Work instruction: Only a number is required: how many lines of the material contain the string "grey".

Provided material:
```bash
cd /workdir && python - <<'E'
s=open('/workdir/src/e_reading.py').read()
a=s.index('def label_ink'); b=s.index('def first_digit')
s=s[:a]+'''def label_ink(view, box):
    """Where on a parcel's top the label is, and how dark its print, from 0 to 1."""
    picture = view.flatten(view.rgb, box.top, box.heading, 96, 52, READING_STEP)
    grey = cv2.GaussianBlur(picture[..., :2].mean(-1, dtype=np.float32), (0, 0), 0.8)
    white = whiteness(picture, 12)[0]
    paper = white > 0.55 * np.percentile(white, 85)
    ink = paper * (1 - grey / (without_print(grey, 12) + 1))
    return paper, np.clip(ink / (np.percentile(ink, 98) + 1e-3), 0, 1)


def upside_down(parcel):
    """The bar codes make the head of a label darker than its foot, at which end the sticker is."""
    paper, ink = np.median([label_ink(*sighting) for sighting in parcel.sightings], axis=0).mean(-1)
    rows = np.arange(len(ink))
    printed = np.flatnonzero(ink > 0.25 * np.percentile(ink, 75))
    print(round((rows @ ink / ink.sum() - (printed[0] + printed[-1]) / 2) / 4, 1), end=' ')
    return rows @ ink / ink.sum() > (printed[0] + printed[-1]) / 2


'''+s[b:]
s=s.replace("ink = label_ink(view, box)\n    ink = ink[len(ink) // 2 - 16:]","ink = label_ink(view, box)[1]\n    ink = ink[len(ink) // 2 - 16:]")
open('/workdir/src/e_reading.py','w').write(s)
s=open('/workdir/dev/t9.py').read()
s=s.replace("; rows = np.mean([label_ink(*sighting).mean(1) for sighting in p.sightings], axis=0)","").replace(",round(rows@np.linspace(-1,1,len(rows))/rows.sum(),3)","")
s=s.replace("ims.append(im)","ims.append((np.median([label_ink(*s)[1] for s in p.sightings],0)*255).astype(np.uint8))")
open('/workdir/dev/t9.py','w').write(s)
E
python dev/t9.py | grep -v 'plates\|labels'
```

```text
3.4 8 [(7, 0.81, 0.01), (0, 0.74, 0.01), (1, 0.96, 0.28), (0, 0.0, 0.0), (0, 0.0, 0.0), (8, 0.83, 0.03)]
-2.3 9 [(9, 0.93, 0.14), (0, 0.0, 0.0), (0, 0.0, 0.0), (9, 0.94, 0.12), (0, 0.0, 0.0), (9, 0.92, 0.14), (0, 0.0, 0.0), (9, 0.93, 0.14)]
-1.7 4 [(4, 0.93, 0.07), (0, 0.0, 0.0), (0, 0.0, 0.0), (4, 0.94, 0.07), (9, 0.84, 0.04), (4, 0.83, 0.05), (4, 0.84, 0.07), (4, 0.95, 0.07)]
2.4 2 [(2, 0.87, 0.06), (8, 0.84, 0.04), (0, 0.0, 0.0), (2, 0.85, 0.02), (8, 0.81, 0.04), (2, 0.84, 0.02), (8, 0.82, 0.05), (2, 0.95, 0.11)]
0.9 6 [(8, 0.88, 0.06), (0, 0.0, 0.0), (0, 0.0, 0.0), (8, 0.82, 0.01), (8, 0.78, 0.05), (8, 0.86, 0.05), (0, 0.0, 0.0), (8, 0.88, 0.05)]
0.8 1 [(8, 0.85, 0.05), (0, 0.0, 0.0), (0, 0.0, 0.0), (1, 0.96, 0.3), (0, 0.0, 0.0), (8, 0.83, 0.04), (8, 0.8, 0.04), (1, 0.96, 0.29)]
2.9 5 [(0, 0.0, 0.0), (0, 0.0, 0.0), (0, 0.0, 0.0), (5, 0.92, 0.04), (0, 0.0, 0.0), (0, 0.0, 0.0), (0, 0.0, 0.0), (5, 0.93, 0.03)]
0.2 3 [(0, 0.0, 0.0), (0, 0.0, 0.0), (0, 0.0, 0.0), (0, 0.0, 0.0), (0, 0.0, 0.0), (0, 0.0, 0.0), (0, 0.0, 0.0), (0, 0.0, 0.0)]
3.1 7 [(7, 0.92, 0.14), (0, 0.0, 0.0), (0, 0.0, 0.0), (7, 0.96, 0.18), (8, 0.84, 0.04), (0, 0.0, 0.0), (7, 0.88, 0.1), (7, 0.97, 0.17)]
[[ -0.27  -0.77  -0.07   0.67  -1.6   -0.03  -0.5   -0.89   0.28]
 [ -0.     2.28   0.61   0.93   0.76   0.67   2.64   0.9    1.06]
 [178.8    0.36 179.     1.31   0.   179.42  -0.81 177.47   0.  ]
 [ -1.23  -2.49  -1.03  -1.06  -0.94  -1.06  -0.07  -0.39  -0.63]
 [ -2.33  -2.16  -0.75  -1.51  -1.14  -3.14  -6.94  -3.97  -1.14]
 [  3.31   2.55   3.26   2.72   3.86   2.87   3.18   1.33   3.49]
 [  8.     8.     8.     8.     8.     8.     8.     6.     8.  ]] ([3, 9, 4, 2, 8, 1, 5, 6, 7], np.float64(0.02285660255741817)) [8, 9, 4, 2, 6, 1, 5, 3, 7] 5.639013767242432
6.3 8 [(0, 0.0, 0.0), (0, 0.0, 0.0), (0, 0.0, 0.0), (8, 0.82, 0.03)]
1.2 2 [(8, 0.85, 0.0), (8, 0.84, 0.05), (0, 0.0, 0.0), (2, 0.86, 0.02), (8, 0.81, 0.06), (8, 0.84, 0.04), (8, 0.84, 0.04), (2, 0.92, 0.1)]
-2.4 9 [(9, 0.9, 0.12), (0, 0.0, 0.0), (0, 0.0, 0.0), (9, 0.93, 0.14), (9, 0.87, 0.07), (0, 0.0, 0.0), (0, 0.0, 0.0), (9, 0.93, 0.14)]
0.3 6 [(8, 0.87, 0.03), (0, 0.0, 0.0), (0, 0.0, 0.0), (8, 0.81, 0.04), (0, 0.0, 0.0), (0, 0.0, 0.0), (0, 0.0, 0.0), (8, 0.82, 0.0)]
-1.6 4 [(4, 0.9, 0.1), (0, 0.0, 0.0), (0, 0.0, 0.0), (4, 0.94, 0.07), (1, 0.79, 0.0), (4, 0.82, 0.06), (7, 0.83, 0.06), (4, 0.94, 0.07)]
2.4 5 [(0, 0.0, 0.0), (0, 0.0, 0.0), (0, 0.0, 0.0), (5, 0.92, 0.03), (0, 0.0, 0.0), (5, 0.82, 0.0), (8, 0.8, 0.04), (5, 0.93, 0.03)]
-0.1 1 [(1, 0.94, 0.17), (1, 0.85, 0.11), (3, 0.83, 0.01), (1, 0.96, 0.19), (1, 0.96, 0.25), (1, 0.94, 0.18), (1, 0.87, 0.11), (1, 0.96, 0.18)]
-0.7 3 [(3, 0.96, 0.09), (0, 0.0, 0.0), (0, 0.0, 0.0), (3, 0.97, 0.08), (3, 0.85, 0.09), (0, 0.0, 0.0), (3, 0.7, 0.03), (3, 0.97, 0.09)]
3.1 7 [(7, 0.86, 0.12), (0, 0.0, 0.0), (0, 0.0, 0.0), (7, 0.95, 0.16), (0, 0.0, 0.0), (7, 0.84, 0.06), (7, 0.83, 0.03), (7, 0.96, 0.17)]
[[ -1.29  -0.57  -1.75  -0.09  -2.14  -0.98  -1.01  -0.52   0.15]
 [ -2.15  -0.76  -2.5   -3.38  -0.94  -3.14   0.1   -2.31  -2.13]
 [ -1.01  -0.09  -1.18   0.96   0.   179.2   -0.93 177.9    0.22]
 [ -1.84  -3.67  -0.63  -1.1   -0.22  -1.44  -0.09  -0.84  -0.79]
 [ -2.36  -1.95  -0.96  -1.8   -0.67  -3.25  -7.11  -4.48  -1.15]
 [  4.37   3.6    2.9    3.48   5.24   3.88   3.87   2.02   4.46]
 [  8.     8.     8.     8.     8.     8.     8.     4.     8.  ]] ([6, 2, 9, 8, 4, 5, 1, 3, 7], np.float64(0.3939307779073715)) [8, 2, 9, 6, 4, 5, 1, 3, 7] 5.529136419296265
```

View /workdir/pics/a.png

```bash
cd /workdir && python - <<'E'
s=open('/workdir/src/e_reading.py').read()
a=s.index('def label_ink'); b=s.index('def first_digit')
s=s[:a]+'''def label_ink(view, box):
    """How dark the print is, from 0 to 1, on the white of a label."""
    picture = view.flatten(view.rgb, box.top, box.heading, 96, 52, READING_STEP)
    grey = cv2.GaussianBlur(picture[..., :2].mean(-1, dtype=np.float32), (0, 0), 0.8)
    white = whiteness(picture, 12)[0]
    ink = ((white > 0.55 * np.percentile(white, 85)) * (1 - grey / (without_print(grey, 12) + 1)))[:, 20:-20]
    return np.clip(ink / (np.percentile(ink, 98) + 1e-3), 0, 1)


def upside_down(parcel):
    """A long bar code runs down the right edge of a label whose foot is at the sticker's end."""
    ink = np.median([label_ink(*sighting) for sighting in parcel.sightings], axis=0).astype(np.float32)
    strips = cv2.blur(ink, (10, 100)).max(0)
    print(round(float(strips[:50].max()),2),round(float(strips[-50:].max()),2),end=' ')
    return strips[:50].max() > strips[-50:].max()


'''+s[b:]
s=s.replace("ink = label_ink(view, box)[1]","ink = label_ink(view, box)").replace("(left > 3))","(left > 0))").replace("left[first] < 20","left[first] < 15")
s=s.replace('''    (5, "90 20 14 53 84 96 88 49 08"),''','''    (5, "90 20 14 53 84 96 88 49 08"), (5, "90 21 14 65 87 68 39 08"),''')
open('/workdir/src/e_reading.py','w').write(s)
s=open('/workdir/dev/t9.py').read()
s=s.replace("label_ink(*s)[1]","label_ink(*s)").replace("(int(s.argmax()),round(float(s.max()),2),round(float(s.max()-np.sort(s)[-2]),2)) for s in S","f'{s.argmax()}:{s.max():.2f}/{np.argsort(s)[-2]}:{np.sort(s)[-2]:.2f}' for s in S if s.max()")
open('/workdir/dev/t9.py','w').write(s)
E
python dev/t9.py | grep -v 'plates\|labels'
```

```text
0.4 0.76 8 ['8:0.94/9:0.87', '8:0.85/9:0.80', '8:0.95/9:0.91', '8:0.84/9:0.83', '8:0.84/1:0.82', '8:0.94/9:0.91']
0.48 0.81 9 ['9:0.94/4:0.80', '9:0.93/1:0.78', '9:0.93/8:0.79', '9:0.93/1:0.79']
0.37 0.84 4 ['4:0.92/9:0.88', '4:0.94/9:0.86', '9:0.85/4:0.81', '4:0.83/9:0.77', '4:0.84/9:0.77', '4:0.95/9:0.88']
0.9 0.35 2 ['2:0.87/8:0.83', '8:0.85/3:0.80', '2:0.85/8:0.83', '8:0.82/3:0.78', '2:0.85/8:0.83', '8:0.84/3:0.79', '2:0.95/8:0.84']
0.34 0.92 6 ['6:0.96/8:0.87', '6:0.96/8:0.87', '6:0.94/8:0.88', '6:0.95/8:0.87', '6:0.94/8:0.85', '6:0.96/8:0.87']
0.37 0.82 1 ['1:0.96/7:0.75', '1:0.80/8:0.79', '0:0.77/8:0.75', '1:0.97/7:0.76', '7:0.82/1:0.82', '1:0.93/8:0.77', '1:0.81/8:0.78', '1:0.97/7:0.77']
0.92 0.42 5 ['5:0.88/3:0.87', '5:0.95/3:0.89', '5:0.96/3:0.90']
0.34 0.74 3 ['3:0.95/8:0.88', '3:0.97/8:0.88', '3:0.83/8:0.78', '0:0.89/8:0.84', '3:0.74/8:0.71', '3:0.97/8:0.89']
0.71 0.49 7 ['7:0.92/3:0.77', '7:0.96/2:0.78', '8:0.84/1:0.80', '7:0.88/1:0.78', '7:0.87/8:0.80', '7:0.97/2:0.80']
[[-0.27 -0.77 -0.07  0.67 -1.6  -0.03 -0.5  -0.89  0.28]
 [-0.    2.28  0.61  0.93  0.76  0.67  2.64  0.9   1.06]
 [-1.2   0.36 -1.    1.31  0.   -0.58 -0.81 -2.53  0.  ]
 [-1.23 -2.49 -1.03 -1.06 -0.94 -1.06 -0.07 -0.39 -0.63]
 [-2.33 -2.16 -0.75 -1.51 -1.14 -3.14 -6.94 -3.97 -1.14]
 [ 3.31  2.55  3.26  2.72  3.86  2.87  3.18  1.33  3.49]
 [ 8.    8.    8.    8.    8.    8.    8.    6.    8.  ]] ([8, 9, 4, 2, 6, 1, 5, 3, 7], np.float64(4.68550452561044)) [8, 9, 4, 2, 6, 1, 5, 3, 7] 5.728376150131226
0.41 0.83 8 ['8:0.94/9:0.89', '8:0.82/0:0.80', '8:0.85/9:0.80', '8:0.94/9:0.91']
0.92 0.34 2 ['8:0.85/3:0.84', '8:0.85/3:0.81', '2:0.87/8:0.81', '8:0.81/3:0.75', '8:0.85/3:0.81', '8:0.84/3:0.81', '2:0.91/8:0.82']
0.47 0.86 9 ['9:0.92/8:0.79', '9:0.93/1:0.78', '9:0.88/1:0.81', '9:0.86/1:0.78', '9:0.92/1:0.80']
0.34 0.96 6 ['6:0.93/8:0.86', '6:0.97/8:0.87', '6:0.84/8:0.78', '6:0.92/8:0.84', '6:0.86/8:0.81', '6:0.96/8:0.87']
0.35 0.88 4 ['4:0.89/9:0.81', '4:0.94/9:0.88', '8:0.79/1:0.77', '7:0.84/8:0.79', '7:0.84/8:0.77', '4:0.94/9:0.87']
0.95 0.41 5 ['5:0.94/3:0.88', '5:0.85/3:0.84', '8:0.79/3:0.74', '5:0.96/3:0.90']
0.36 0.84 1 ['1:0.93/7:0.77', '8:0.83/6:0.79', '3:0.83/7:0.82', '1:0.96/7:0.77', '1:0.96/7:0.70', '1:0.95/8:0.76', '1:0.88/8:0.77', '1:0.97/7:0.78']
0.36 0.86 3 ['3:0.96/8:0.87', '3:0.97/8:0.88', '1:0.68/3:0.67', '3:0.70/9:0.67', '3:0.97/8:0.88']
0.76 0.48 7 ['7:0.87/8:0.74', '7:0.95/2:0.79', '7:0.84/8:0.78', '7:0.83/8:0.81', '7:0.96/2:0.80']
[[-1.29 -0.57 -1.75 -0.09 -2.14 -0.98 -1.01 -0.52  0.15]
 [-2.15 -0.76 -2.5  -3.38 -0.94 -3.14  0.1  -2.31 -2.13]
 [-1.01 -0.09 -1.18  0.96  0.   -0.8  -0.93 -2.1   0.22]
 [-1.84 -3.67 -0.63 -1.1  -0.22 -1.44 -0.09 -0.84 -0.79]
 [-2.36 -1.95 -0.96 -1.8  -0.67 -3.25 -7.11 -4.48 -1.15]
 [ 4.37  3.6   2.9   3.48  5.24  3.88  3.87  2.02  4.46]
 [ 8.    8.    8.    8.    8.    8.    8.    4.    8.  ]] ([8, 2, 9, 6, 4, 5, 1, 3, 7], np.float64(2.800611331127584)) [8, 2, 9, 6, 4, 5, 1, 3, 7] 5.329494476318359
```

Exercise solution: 4